Radiomics-Powered Radiographic Image Analysis for Enhanced Mechanical Complications Prediction and Surgical Planning in Adult Spine Deformity

Abstract

Background context: Radiomics, a technique employing machine learning (ML) to extract quantitative features from processed radiographic images, holds promise for improving clinical prediction models. It offers the potential to comprehensively characterize spinal shape and alignment. We hypothesized that processed image (PrIm) algorithms outperform traditional radiographic measurements (TRM) and scores in predicting postoperative mechanical complications (MC) in adult spinal deformity (ASD).

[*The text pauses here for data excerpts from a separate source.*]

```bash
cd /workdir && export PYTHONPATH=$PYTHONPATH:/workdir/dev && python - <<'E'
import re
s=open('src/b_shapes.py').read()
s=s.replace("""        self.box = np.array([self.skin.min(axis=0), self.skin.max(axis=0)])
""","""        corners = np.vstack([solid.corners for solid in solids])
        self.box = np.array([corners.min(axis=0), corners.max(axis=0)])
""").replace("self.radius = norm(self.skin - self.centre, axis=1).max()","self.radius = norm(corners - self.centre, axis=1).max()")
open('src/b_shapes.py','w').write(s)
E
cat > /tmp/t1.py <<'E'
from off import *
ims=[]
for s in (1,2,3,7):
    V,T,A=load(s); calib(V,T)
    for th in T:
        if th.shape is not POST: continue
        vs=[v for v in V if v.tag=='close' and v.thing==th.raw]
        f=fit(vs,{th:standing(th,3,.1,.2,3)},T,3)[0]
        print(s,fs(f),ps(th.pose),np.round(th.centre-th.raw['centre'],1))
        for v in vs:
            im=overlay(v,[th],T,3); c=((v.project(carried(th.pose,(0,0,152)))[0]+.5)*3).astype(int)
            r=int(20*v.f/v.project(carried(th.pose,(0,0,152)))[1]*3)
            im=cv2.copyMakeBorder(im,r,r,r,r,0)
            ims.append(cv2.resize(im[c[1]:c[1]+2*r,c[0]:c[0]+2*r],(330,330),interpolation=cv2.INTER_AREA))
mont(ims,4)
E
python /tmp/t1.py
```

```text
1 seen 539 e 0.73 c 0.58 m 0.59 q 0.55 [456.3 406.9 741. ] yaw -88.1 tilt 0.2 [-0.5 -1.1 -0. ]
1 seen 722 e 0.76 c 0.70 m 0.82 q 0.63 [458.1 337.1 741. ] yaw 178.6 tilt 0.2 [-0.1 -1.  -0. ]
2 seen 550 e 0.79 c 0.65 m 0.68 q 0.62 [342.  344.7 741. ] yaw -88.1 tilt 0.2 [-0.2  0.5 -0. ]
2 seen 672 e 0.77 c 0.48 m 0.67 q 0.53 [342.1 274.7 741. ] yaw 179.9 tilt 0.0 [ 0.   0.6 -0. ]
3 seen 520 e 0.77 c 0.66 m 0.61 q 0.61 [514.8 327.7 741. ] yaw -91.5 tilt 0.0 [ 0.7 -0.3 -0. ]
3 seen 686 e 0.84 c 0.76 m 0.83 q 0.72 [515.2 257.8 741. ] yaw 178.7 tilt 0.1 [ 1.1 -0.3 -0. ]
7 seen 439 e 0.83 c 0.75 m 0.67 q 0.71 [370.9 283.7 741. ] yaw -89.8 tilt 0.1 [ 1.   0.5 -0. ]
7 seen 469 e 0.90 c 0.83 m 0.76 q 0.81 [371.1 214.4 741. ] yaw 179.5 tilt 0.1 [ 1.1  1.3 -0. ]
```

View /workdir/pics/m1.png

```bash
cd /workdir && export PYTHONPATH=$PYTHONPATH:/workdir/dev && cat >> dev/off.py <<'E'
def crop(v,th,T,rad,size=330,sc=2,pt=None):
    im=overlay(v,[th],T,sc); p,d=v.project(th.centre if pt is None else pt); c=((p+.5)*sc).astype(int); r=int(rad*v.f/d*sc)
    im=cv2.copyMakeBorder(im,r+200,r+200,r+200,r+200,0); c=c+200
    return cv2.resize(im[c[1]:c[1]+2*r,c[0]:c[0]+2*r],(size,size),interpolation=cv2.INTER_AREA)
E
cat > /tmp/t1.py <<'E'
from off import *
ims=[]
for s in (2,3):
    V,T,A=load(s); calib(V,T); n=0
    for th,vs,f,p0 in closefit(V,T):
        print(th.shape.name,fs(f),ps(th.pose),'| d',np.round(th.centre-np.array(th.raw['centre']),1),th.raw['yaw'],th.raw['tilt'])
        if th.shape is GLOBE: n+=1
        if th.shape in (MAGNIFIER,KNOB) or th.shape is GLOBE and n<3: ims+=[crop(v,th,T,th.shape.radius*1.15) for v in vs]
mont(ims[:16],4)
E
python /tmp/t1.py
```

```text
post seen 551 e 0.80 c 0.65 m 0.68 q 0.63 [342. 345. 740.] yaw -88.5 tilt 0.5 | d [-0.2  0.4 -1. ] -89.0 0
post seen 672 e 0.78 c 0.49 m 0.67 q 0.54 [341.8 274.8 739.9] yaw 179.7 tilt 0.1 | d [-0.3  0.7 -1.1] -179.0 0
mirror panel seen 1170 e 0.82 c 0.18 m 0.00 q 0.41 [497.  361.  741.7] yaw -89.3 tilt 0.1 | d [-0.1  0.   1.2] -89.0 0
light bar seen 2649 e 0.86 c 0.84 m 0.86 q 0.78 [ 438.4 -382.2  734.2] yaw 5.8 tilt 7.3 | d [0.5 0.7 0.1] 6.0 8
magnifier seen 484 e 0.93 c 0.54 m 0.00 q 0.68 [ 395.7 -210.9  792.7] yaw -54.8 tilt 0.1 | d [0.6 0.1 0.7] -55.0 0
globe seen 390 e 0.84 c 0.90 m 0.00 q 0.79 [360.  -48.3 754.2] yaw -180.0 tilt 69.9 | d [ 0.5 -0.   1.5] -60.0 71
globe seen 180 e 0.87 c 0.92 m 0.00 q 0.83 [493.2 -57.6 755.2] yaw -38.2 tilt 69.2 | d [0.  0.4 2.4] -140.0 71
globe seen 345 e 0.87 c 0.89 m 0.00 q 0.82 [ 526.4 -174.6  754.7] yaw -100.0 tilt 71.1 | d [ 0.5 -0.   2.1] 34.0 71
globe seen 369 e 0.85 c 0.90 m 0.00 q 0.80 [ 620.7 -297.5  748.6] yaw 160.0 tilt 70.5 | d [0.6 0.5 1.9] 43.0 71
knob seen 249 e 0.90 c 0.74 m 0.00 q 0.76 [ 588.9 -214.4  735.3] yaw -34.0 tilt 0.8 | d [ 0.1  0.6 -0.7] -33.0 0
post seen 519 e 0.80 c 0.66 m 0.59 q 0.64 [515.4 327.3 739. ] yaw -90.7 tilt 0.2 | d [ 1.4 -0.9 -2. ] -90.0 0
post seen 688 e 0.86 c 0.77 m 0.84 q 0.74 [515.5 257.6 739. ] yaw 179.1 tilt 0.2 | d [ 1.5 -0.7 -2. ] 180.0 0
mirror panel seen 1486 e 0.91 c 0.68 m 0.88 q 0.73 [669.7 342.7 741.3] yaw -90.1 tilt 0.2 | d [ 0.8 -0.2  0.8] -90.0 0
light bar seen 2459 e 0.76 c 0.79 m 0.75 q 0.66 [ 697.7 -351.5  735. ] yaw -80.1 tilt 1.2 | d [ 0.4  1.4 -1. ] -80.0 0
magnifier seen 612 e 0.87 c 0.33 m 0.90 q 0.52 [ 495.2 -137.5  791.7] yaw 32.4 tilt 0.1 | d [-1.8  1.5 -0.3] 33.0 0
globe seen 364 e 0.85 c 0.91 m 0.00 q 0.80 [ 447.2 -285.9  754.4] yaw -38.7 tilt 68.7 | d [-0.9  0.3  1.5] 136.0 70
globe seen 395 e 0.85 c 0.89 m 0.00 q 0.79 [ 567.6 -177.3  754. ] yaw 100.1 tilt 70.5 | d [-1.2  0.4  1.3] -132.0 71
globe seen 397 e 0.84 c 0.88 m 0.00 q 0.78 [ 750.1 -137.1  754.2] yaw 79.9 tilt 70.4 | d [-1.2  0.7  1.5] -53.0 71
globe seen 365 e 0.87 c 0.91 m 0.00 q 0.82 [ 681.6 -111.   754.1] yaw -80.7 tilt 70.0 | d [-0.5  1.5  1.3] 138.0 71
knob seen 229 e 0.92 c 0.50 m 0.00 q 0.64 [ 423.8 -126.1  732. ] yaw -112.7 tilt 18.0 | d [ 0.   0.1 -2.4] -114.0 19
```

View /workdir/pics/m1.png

Purpose: The aim was to compare the performance of PrIm algorithms to TRM-GAP score in the prediction of MC in ASD patients.

Study design/setting: An AI-leveraged retrospective analysis was conducted using data from a prospective international multicenter database dedicated to ASD.

Patient sample: The study focused on ASD patients aged 18 or older who were surgically treated and who had a minimum follow-up period of two years, with complete preoperative, 6-week and 2-year follow-up.

Outcome measures: Major mechanical complications such as rod fractures, pseudarthrosis, or junctional kyphosis or failure.

Methods: Processed full-spine standing radiographic images were analyzed using an automatic vertebral centroid generation algorithm to map posteroanterior (PA) and lateral spinal shape. Distances and angles between each vertebra and the pelvic centroid were automatically obtained. Machine learning models were constructed using Catboost, combining non-radiographic variables (Non-R: demographic, PROMS, surgical), TRM + GAP score, and PrIm features. AUC-ROC, sensitivity, specificity, and Brier score (0= perfectly calibrated / 1=poor) were used to evaluate prediction accuracy. SHapley Additive exPlanations (SHAP) values were employed to assess variable contributions and address overfitting/noise.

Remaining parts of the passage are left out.